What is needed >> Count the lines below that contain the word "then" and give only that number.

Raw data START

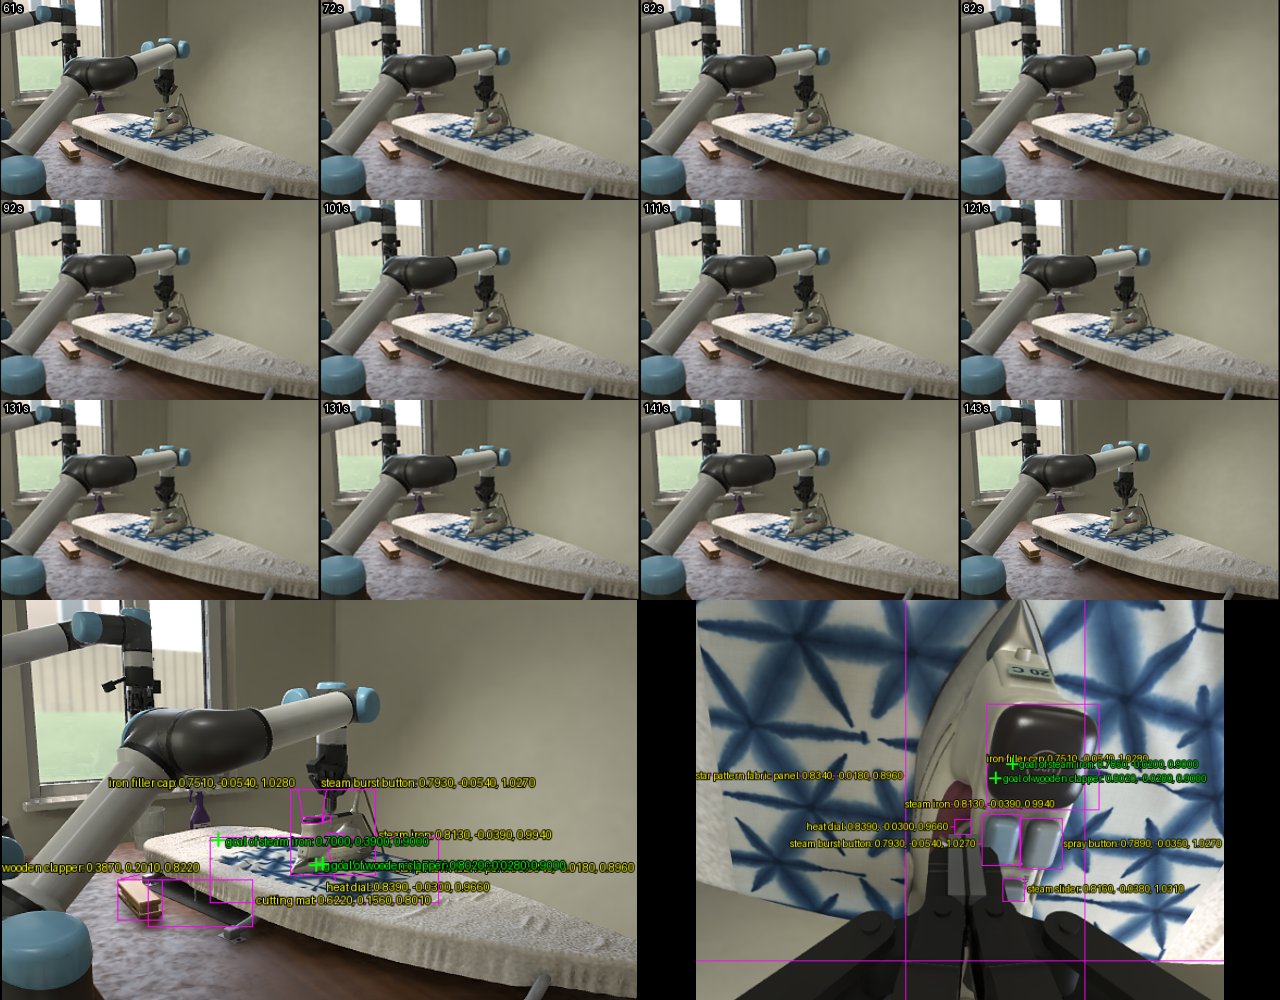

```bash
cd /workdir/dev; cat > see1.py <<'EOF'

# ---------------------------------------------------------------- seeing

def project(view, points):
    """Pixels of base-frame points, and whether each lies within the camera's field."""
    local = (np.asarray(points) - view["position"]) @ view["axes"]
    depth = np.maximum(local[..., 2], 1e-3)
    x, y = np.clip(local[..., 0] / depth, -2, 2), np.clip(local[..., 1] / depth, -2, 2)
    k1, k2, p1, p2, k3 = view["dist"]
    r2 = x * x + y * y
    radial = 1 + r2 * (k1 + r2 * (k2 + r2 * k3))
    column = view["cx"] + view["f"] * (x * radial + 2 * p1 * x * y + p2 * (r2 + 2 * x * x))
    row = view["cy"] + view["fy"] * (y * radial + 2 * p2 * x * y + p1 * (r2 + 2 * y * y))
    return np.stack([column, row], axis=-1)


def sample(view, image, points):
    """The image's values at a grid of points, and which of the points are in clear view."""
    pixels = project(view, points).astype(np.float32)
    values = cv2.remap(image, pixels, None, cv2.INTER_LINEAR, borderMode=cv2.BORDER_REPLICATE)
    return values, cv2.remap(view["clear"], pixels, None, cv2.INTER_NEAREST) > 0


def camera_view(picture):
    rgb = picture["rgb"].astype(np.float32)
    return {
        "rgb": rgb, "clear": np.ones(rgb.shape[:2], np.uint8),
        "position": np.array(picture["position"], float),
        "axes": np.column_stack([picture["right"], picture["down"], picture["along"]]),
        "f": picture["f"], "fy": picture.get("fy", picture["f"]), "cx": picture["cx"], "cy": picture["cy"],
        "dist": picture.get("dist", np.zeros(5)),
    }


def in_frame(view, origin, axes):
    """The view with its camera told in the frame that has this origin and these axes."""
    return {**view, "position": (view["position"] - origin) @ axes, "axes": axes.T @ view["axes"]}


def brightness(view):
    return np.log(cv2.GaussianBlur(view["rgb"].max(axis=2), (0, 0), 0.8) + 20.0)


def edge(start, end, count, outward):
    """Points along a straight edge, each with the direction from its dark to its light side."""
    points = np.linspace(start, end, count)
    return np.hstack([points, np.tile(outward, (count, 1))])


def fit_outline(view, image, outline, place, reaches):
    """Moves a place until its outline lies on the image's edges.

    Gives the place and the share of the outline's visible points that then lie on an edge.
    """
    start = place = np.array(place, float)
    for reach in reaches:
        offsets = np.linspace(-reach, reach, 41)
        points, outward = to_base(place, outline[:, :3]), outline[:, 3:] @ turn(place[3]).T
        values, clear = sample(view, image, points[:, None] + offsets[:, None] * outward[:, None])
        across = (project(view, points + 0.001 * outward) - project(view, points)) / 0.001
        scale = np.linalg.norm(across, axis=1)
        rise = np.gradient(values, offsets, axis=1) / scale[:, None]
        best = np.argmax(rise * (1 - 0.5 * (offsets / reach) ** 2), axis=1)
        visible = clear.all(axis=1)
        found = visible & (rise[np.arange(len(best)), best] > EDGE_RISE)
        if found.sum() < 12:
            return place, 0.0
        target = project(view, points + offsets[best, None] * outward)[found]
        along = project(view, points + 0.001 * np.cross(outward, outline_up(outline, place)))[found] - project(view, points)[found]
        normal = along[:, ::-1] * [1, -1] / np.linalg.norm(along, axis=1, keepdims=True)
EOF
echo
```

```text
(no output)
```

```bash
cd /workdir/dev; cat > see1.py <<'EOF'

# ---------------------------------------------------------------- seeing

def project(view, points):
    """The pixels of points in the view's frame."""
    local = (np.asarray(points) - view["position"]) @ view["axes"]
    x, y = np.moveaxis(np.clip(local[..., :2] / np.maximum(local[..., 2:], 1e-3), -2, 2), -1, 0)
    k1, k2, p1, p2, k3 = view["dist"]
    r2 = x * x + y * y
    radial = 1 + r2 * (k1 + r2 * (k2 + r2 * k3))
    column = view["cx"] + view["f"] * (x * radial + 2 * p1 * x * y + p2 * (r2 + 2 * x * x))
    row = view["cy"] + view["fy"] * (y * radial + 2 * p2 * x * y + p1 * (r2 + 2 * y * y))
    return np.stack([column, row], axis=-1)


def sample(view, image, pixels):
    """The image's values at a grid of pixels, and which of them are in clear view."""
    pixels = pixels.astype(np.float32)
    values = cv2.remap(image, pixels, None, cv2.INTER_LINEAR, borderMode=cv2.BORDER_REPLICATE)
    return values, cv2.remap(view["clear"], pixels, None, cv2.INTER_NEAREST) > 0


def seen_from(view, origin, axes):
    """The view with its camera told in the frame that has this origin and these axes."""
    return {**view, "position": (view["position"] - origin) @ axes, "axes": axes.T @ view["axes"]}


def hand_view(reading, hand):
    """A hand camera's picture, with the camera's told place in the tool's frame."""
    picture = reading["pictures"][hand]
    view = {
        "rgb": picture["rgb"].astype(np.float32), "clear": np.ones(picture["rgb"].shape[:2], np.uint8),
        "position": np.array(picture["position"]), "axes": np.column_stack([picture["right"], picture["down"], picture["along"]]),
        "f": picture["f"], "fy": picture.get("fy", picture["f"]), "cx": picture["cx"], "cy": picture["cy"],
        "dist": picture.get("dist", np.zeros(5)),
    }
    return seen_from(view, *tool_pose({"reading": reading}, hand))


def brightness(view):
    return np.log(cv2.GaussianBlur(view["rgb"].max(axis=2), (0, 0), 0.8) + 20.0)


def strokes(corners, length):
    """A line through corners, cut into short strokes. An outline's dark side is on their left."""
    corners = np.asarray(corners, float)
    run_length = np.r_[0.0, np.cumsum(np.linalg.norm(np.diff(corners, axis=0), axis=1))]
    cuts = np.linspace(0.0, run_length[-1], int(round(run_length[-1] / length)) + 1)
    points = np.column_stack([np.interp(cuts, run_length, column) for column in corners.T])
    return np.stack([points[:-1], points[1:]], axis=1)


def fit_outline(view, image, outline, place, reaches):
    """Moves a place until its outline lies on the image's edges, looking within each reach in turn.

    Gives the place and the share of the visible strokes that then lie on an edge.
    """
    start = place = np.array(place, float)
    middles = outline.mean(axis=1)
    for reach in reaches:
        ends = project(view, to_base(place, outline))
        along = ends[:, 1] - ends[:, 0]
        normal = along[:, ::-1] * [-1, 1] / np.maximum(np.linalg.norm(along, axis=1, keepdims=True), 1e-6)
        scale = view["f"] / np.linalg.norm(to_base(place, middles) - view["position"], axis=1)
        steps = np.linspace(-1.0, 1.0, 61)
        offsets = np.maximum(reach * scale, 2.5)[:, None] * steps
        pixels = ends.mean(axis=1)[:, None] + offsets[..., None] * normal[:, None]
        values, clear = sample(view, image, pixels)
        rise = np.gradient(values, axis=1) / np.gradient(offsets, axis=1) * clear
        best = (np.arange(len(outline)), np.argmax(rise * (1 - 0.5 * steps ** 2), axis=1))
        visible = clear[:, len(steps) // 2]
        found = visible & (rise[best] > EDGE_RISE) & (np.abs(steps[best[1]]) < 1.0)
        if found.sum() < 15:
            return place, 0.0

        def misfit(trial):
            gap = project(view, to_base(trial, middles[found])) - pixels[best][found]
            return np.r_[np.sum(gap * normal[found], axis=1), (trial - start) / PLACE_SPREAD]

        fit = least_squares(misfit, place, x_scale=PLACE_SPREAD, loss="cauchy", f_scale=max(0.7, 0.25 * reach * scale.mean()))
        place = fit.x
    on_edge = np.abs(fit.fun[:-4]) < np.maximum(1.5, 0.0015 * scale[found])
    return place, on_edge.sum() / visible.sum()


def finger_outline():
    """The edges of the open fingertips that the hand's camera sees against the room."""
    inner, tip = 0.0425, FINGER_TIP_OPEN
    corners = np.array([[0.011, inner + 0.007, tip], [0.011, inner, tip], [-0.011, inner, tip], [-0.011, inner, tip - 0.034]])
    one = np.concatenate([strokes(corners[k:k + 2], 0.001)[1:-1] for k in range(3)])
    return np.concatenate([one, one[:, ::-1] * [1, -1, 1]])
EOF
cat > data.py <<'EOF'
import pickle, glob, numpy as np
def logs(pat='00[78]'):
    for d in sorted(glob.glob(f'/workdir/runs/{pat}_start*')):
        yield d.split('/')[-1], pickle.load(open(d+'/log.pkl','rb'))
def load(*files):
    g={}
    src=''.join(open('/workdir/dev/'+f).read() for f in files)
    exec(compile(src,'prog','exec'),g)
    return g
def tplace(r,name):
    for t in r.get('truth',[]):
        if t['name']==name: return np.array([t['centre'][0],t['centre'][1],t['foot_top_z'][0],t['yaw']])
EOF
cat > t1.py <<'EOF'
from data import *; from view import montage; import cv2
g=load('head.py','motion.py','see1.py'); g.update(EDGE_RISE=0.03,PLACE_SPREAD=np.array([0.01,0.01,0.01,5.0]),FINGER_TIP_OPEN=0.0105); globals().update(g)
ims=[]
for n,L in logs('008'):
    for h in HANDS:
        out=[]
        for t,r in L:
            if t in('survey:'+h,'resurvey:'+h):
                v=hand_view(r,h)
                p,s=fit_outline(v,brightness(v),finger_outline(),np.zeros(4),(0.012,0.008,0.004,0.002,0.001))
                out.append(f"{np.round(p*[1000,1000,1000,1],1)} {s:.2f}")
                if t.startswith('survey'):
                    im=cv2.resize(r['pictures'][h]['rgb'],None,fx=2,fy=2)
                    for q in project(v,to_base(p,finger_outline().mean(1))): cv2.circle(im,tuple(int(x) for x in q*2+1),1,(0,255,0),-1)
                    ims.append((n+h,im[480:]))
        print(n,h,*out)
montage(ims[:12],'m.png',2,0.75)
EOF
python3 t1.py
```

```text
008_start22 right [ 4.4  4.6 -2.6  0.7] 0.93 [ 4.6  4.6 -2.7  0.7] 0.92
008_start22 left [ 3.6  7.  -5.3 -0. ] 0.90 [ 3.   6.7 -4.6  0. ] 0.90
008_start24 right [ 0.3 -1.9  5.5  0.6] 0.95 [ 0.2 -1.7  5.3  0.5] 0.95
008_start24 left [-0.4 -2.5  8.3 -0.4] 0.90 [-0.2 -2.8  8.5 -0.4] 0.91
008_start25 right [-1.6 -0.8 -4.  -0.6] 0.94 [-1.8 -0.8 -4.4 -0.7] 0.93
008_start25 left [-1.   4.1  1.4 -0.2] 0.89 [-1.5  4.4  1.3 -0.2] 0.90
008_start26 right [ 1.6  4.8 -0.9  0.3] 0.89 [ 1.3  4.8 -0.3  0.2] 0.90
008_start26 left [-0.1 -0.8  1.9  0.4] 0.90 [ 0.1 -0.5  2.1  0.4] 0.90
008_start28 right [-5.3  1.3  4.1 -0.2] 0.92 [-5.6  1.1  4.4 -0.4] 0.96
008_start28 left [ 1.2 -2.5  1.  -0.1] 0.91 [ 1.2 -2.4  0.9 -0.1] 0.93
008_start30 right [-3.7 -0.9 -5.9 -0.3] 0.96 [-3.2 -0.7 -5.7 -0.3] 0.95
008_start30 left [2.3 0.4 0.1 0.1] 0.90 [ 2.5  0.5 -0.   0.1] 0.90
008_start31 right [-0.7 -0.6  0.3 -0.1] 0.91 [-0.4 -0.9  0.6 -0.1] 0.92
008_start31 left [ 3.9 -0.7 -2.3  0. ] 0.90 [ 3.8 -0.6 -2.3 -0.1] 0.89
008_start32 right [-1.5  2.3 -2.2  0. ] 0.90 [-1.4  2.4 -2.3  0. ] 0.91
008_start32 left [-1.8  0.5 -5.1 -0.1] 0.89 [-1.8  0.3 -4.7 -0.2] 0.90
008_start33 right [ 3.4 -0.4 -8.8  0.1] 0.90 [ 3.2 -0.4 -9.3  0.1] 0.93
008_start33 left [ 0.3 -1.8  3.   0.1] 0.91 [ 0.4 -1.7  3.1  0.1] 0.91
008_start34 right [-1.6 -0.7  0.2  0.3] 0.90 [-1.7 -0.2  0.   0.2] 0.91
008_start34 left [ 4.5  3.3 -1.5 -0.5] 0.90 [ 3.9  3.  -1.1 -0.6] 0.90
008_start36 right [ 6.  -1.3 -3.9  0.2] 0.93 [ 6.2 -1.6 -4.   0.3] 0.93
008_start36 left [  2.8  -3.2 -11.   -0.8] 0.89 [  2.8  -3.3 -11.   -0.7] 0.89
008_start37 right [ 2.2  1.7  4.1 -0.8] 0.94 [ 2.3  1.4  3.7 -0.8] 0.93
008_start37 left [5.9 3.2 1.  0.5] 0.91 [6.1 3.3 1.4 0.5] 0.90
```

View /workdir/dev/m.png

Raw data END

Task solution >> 2